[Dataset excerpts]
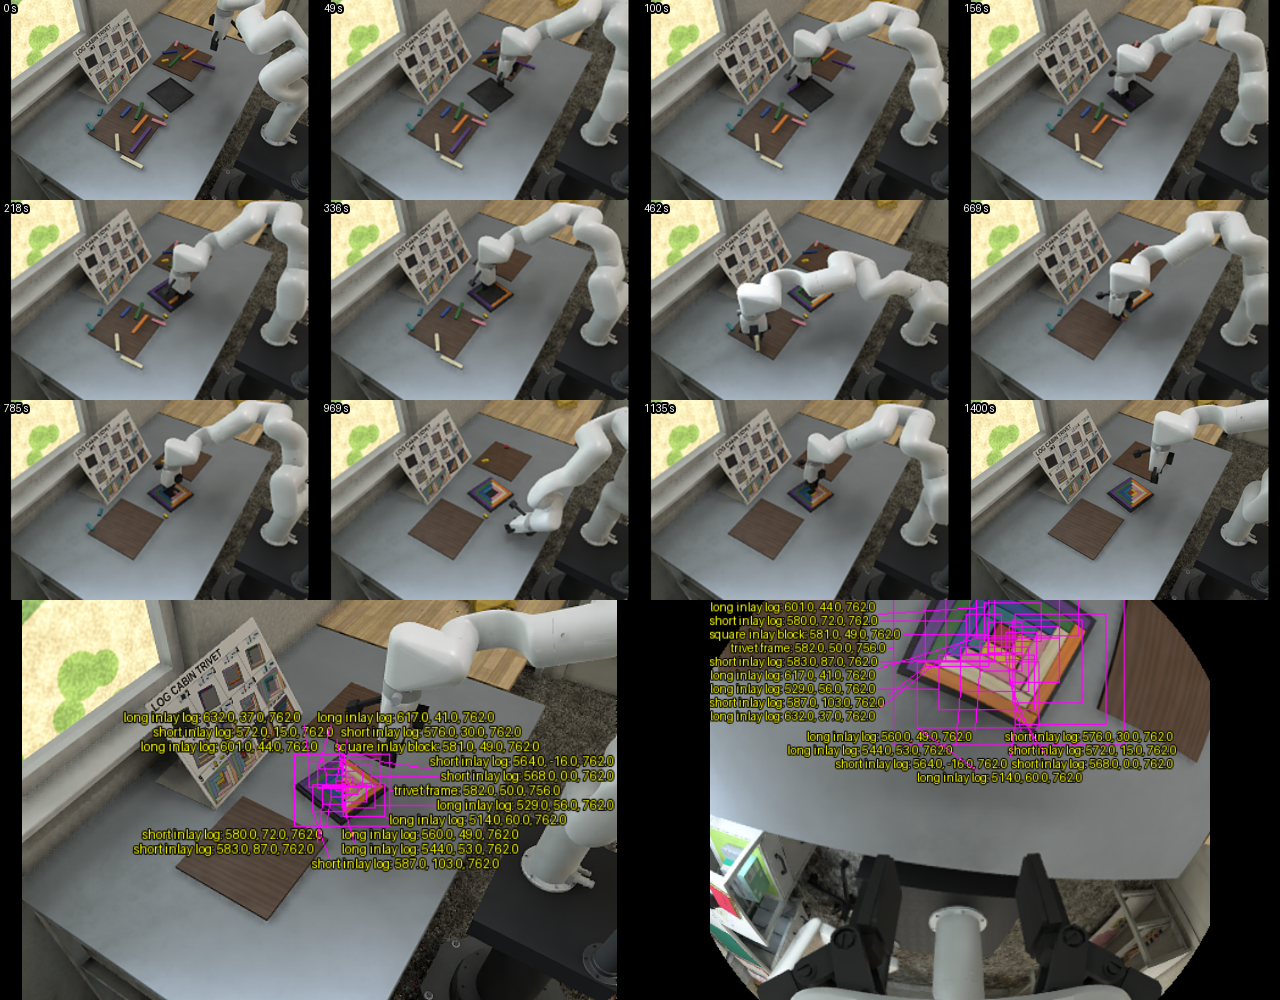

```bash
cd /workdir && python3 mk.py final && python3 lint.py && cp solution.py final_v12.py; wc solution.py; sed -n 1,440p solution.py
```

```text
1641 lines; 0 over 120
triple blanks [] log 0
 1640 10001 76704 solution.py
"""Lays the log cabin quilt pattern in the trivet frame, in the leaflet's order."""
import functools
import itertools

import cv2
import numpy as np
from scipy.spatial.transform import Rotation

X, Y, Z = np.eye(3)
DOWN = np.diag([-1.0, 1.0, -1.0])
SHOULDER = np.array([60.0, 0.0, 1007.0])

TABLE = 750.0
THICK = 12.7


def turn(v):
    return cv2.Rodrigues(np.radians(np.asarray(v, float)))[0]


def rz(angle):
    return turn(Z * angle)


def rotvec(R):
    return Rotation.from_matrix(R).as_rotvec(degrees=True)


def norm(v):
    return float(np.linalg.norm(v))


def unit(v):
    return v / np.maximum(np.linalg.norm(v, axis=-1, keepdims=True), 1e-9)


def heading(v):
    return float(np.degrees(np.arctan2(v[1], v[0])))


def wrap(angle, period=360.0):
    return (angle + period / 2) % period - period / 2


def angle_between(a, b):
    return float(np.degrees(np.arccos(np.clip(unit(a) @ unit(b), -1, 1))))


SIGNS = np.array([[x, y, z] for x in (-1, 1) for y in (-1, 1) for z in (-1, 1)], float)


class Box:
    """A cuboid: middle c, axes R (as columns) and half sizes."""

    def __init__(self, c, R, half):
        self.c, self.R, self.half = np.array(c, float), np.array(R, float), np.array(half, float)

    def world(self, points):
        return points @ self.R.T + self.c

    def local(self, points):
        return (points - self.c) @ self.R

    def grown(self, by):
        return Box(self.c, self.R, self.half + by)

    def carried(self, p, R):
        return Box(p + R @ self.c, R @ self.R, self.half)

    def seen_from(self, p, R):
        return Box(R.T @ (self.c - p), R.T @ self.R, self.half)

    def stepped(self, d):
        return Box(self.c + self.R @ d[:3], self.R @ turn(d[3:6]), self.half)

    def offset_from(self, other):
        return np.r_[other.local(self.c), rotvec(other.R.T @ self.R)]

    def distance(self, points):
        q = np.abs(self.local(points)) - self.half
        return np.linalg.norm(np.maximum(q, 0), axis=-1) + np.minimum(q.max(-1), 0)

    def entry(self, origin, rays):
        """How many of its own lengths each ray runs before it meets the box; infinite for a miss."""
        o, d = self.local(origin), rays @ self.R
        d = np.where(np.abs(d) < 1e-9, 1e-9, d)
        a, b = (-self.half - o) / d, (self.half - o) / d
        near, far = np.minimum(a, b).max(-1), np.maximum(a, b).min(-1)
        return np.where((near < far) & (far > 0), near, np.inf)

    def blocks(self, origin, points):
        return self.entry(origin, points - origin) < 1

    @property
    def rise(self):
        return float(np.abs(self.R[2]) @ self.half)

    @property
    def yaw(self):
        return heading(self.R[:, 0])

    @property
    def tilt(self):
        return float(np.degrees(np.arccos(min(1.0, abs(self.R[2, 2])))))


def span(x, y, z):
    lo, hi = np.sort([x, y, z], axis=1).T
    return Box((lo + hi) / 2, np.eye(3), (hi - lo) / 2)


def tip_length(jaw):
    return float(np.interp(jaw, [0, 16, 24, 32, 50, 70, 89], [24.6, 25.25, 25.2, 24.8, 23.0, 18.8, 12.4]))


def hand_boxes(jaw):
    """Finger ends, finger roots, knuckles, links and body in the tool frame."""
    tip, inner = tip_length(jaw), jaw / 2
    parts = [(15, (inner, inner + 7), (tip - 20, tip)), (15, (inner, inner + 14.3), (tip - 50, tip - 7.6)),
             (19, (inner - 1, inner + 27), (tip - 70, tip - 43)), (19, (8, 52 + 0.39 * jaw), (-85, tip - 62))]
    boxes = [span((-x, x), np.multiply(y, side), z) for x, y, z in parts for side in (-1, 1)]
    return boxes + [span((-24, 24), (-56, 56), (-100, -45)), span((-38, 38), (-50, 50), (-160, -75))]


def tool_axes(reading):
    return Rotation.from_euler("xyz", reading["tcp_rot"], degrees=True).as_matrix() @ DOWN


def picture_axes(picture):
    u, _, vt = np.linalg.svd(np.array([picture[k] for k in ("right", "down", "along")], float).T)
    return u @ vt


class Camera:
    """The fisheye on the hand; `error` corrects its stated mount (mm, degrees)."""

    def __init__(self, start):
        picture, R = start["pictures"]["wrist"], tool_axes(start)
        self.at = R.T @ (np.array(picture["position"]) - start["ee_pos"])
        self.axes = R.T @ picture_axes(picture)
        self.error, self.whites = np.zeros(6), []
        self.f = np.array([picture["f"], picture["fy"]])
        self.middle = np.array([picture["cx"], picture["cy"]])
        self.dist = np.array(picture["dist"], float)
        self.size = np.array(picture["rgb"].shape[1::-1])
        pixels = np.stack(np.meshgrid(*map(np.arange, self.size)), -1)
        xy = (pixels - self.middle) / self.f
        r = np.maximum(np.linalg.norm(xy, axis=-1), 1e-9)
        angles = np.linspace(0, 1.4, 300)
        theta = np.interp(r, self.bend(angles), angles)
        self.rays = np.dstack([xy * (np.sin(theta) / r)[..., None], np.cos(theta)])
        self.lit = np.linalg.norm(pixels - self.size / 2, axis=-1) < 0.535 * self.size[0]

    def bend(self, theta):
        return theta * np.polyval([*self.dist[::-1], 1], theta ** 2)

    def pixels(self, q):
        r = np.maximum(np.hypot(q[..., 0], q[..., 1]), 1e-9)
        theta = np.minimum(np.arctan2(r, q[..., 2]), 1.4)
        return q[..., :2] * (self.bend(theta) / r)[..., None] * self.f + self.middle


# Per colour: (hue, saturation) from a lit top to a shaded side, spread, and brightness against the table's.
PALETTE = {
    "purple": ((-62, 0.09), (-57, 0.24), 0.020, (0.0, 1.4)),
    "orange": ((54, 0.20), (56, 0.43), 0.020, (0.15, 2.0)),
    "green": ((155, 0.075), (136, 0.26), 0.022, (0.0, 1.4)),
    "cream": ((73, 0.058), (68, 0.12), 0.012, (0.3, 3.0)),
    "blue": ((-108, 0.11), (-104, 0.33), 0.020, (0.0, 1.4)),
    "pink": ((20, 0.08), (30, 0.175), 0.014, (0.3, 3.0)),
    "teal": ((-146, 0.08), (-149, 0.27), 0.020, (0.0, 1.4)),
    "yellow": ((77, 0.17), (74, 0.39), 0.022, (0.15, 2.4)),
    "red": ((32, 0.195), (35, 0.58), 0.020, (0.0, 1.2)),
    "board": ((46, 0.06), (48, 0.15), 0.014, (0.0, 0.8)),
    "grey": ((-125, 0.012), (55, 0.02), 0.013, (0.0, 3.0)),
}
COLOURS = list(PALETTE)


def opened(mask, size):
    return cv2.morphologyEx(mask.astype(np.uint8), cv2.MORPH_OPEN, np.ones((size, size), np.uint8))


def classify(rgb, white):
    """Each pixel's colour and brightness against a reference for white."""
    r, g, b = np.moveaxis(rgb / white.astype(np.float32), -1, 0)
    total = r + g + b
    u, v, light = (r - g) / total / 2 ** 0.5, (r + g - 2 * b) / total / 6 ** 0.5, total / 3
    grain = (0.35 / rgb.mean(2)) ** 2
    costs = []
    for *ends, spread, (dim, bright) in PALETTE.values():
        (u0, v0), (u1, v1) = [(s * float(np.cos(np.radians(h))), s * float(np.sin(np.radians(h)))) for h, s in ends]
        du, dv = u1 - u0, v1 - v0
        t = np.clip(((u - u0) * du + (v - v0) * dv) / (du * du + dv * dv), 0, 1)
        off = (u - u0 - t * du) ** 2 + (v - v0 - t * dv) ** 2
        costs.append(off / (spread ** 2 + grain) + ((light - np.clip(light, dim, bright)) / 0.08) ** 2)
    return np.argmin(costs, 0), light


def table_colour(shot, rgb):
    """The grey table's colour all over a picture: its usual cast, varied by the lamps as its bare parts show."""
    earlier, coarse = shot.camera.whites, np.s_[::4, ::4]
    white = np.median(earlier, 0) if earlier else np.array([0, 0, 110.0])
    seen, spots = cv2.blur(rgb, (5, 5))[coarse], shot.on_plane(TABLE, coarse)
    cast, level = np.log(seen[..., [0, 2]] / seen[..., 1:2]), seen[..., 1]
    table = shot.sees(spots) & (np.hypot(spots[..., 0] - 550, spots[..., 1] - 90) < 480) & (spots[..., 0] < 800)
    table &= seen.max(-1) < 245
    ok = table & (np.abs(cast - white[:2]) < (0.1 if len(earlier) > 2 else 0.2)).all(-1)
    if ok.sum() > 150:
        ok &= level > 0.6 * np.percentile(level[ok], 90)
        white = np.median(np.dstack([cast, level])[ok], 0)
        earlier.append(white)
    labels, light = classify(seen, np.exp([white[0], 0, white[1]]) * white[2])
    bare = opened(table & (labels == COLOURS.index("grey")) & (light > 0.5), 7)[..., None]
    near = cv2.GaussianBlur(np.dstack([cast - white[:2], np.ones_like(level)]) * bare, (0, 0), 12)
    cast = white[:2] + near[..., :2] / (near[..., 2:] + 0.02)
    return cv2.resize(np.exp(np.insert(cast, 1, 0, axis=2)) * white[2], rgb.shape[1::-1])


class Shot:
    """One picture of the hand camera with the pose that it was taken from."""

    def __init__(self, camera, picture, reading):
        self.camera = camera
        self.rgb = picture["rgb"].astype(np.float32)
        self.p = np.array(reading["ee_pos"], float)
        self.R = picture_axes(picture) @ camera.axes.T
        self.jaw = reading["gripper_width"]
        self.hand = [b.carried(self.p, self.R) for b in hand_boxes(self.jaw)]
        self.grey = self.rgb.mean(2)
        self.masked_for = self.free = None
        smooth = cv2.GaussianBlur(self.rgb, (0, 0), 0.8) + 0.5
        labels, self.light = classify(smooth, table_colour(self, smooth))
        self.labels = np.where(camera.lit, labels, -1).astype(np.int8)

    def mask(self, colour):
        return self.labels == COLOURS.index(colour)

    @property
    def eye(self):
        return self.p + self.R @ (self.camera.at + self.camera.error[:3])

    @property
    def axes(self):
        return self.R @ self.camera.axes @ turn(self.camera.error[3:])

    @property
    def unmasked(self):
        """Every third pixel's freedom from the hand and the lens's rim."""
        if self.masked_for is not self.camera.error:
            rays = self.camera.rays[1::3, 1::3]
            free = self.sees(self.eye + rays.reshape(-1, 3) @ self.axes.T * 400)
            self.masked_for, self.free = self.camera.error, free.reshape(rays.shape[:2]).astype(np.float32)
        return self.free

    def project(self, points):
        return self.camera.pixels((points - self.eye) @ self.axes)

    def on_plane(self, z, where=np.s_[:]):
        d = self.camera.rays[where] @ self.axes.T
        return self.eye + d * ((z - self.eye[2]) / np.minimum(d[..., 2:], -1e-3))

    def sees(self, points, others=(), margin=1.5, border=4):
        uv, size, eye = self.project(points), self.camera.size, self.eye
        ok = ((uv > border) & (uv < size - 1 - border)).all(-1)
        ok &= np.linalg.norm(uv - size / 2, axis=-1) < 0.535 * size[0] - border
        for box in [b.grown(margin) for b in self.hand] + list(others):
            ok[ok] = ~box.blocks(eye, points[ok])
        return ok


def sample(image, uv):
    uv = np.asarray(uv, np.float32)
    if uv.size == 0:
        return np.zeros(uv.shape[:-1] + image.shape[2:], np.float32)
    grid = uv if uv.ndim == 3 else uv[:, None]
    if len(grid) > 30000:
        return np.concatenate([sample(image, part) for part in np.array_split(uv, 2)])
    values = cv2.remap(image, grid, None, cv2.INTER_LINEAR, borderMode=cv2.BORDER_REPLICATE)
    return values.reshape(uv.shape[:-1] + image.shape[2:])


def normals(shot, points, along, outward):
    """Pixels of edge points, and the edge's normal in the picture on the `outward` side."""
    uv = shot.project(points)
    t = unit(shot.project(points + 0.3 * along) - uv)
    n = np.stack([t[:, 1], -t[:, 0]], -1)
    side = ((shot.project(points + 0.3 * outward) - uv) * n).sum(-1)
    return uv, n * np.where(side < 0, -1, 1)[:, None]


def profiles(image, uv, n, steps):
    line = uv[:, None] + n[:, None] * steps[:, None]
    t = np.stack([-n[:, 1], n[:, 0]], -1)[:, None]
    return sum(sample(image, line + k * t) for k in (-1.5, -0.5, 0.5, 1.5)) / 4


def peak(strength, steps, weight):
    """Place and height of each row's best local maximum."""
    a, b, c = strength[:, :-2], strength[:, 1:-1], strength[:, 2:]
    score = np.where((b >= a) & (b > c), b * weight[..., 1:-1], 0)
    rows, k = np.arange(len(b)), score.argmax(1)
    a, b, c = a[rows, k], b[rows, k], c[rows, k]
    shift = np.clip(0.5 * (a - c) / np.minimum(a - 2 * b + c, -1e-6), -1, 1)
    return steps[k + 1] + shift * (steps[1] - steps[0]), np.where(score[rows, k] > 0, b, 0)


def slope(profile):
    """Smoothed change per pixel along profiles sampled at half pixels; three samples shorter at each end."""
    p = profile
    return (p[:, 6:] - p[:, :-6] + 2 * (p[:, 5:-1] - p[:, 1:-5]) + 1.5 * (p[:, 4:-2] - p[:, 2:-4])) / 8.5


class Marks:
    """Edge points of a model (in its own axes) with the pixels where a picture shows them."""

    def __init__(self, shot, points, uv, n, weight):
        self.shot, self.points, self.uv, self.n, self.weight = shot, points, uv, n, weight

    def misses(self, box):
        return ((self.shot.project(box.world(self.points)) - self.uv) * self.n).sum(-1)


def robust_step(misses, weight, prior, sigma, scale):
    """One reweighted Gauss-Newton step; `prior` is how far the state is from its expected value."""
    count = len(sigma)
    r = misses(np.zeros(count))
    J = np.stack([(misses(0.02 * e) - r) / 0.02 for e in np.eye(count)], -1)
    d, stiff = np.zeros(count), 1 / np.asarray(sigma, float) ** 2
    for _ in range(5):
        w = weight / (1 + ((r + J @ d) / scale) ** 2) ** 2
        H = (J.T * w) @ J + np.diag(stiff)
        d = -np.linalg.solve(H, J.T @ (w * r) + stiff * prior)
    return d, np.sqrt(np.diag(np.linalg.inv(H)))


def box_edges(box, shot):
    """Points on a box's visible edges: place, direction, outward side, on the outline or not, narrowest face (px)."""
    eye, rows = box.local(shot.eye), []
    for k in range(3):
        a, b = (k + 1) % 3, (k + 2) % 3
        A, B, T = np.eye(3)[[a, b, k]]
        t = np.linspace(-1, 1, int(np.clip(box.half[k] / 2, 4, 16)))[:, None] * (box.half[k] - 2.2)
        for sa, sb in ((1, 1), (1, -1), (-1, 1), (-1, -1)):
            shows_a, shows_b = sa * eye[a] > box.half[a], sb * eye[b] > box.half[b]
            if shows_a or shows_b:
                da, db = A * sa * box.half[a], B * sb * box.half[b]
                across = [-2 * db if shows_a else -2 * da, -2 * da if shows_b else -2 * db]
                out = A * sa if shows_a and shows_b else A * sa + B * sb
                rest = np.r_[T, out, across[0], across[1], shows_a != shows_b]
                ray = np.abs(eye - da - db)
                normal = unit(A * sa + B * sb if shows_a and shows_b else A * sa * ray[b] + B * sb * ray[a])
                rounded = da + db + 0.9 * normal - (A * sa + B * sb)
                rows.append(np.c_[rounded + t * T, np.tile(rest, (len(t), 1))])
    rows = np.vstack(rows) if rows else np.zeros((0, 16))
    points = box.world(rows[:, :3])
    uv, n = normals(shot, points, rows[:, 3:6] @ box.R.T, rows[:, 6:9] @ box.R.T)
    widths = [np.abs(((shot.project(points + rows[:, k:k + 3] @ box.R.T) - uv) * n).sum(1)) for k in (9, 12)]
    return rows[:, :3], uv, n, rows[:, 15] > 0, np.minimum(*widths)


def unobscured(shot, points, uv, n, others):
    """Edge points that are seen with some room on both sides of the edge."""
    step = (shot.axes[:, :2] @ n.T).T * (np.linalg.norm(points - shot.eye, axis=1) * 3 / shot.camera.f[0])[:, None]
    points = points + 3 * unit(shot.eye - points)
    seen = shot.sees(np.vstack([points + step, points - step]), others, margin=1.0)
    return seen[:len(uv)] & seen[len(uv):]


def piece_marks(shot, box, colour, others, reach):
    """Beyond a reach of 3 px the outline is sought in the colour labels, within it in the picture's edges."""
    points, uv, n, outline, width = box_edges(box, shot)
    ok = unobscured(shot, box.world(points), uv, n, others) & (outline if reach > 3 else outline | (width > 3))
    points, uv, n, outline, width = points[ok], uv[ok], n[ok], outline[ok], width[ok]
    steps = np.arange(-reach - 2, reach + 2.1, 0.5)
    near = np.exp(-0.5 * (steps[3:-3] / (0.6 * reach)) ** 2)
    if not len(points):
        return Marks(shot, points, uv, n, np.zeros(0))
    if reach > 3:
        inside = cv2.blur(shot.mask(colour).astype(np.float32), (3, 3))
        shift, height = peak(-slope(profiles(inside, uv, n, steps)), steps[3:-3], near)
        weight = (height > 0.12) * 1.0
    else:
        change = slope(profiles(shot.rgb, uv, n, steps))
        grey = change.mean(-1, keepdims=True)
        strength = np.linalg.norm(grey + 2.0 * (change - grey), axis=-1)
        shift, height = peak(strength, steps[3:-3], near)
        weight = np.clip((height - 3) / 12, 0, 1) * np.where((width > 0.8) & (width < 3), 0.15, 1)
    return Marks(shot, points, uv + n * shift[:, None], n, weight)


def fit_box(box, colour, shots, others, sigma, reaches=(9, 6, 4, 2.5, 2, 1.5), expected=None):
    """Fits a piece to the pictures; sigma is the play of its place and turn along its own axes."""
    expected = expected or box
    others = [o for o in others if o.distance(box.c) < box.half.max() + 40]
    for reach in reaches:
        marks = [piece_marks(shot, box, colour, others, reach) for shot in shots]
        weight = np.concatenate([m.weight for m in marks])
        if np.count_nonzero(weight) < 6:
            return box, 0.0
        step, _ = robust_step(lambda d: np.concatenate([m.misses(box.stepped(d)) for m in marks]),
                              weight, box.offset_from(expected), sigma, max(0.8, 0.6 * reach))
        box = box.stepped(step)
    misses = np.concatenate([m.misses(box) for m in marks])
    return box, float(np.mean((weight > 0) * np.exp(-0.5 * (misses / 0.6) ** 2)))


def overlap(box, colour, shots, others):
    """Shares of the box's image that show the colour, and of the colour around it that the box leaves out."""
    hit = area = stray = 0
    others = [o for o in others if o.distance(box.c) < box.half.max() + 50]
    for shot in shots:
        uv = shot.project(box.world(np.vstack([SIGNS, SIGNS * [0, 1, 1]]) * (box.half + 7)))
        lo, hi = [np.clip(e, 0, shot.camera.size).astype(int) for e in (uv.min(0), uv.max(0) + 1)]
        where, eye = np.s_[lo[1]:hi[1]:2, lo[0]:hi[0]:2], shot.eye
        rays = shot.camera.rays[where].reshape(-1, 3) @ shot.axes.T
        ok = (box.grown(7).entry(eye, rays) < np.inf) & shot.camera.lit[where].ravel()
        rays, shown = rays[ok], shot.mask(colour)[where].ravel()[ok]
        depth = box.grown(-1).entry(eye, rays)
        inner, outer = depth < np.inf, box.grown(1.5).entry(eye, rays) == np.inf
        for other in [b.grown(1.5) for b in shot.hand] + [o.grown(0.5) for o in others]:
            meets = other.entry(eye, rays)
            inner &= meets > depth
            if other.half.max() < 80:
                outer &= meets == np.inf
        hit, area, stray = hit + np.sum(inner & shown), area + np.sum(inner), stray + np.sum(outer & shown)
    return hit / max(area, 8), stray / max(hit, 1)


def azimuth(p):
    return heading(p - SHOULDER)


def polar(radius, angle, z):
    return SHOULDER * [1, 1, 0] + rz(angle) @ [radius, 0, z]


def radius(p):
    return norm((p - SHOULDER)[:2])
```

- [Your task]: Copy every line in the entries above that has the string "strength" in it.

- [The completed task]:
def peak(strength, steps, weight):
    a, b, c = strength[:, :-2], strength[:, 1:-1], strength[:, 2:]
        strength = np.linalg.norm(grey + 2.0 * (change - grey), axis=-1)
        shift, height = peak(strength, steps[3:-3], near)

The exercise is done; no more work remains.